The same scenario is playing out once again. But many Democrats, having learned the lessons of 2016, are not as blindly optimistic as they were then.
Michigan Democratic Party Chair Lavora Barnes told The Washington Post that “folks still remain cautious” because of what happened to Democrats in 2016.
“Nobody is taking anything for granted, even the folks that we’re meeting at doors and talking ton on the phones,” she said.
Nick Gourevitch, a partner at Global Strategy Group, echoed those fears, noting that he doesn’t know anyone in his “Democratic pollster world who is sitting 100 percent comfortably or anything like that.”
“Biden seems in better shape, but it is still a polarized country and a Trump win is still within the realm of possibility.”
But others point out that circumstances are slightly different this time around. Unlike 2016, there is no formidable third-party candidate, and perceptions of Biden are not as negative as they were of Hillary Clinton.

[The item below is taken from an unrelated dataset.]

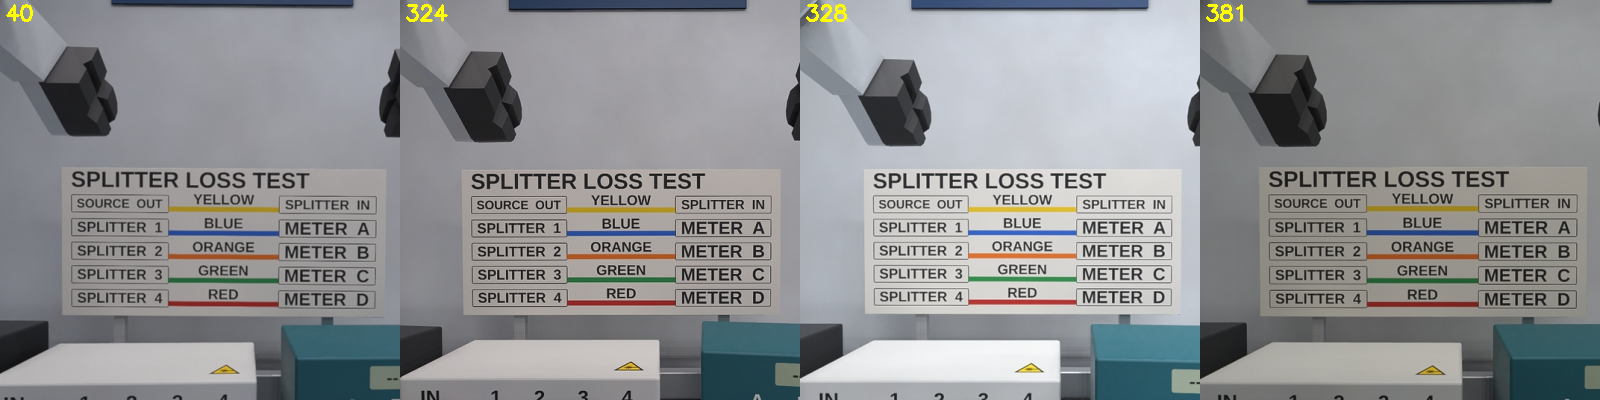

“You get a much different sense that the concrete has settled in this race because views of Trump are so intensely negative, but they are not intensely negative with Biden,” said John Anzalone, a Biden campaign pollster, told the Post. “In ’16, Trump and Hillary’s negatives were essentially identical.”
A post on the website acknowledged the errors in the 2016 polling methodology. It said many pollsters have changed since then by giving more weight to the respondents’ educational level.